So I warp to the location and discover a gate. I do a quick directional scan at 2,000,000 km and see 5 Hobgoblin II’s, a Drake, and lots of wrecks. I bookmark the gate, and because of the amount of wrecks on the scan, I activate the warp gate and zoom into first room.

Inside I find nothing. What it looked like I had on my hands was one of those wily mission runners. You know, the ones who try to be smart and salvage each room as they go before they go onto clear the next room. Anyway, the second gate was very far away, so I hit the afterburners and start heading toward it.

When I got to the gate, I did another directional scan to check on the status of my Drake friend, but I was a little surprised when he didn’t show up on the scan. Panicked, and thinking that I might lose the gate if the mission runner suddenly turns in the mission, I quickly activate the gate, catapulting myself into the second room.

To my surprise, I find that there are two NPC’s left in the room. The mission runner must have warped out. I spot the 5 Hobgoblin II’s in the distance, a juicy and tempting find, but there is an NPC battleship near them, so I think better of it and decide that I should just get to salvaging instead of picking up the drones. I bookmark the room and warp off to the station to pick up my salvaging frigate.

When I arrived back at the first mission gate, I did a quick scan to check up on the mission runner’s status. Yep, he made it back in alright, time to extract some tears. I activate the gate.

I come out of warp into the first room to find the the Drake slugging its way across the expanse of the first room toward the far gate. Hitting the afterburners, I quickly pass him, leaving him far in the distance as I activate the second gate into the final room where my salvage awaited its liberation.

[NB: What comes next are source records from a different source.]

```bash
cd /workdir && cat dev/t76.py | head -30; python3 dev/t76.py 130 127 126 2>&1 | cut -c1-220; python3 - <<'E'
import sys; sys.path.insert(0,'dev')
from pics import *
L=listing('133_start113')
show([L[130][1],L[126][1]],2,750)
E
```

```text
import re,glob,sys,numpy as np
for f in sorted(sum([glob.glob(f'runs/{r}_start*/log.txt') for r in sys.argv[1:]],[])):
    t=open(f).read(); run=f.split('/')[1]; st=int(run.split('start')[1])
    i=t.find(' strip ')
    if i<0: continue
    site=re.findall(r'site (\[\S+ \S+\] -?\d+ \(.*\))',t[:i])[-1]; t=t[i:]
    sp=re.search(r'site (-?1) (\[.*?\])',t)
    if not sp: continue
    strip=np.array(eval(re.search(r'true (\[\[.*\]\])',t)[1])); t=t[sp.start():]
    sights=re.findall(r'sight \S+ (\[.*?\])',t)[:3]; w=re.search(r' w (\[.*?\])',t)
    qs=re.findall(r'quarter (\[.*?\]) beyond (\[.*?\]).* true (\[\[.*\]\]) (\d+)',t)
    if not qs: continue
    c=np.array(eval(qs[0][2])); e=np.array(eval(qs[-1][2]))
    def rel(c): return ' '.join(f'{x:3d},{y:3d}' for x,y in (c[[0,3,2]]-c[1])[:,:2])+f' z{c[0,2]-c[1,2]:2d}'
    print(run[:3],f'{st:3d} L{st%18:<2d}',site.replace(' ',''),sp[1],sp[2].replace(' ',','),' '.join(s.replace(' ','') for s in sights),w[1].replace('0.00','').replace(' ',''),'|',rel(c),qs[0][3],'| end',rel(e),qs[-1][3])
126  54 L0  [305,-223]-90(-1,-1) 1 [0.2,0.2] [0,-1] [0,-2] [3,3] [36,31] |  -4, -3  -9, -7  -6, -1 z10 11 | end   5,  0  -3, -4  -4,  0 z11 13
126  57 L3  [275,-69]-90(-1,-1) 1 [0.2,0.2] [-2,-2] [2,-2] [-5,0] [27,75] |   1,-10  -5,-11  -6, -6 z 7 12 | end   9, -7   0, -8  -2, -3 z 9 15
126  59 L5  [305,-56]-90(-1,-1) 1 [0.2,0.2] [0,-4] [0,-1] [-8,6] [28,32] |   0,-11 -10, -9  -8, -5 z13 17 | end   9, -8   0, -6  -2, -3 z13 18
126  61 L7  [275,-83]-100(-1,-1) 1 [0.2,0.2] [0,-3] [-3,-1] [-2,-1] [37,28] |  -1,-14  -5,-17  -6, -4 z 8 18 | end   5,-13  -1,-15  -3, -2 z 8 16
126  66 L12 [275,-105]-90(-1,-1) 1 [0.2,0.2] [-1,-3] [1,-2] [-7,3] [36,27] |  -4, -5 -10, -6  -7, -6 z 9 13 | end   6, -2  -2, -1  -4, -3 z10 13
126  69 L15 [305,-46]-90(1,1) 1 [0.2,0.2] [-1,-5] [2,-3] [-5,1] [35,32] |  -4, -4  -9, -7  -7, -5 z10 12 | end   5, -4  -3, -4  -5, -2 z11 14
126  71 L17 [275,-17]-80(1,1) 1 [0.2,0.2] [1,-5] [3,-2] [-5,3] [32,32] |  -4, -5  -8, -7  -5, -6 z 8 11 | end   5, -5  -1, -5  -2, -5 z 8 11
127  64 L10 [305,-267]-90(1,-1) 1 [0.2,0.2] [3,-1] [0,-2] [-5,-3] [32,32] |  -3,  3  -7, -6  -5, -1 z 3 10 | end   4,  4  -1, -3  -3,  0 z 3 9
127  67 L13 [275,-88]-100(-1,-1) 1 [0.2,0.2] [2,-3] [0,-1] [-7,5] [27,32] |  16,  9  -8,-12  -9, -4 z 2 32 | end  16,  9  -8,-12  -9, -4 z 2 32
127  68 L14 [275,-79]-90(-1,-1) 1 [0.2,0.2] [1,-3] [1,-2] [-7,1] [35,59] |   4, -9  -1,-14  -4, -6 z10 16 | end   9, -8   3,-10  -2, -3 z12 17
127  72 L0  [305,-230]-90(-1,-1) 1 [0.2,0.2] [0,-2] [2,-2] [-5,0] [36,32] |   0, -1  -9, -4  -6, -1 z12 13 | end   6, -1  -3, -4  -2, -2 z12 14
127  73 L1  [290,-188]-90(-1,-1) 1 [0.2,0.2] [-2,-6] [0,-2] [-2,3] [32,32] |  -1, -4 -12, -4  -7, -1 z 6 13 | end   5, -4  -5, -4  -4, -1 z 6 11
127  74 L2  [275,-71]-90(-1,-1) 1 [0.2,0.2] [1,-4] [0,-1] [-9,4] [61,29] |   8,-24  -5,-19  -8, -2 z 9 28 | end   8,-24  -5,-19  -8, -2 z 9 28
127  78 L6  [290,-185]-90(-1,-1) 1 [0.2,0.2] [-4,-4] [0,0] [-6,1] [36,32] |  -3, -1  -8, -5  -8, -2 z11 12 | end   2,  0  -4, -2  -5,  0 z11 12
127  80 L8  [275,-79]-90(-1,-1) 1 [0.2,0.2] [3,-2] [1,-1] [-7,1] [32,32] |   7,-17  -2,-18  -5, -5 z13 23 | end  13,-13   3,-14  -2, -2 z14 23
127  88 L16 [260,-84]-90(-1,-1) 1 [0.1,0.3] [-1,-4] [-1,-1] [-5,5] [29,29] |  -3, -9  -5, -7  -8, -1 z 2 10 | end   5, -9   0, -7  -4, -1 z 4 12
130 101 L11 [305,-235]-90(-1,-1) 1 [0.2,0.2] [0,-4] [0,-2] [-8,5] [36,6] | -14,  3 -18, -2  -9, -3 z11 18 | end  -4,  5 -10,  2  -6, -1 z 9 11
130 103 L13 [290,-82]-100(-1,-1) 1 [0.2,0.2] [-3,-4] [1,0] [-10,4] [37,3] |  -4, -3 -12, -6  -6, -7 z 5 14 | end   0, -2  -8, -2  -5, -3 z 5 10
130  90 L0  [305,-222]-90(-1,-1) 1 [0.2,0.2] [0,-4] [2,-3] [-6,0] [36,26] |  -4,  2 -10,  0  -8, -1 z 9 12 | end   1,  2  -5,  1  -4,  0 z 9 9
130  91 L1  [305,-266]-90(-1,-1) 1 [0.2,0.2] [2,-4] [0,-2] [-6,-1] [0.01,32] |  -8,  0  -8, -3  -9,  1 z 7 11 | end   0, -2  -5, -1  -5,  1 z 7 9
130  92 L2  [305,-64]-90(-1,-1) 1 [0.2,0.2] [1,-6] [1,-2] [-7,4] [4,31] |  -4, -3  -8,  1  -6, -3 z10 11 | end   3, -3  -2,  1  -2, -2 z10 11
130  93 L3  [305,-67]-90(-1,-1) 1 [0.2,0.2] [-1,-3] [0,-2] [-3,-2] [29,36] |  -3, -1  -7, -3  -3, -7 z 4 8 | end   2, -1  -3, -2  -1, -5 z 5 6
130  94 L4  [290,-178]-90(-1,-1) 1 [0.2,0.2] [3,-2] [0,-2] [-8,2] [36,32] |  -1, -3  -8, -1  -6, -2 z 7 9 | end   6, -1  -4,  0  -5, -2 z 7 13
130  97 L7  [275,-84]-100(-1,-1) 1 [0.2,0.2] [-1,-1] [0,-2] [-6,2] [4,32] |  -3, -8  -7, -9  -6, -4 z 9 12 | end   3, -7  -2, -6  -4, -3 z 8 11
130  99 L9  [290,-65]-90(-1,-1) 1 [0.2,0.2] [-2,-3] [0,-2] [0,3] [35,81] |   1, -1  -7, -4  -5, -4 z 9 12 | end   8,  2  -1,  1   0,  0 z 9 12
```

I come out of warp and immediately target the closest large wreck and head for it. While orbiting the wreck however, I noticed that the NPC battleship that had originally been guarding the Hobgoblin II’s had moved away from them, allowing enough distance for me to safely free the drones from their soon-to-be former master.

I get the “There’s no salvage to be had” message from the large wreck that I was working on, utter a small curse about Mordu wrecks under my breath, and make a bee-line for the Hobgoblins, the blood beginning to pound through my veins as I realize that the Drake could be nearing the gate and warping in on me. The race was on!

Time was of the essence. I pushed my little Slasher to its limits in order to reach my prize. “To hell with this crappy salvage and loot I thought, these drones are mine!”

As I was nearing the drones, I did a quick scan through my overview to see if the Drake was in sight. He wasn’t. What i should have done was drop a can by the gate in the last room. That way, with the use of the directional scanner, I could have figured out how close the mission runner was to coming in the room. Lesson learned. I would just have to be fast in order to not get caught now.

With the first drone in range, I scoop it into my cargo hold with glee and a rush of excitement that I haven’t felt in a while. I proceeded to each drone in turn and scooped them in alongside the others.

I knew that the mission runner was going to be really mad that his drones suddenly missing and that he would feel stupid for letting them sit there when he warped out, and I knew that he was probably going to have to buy them right back from me in a few minutes on the market. Oh, sweet irony! Unfortunately I had to go AFK and was unable to finish salvaging the mission, knowing that the tears that would have followed had I shown my face back in that mission would have been tears for the ages. Ah well. There will be other missions to salvage.

I warped off to the station and put the drones up for sale. They sold shortly thereafter.

- Velocity Prime”

It’s a fine day indeed, when you can clean up space of misplaced drones, jetcans and the like.  This is accentuated by the fact that you know that the careless Mission Runner is probably going to be the one purchasing his own drones back…  …and one can only hope that he or she is not as careless in the future.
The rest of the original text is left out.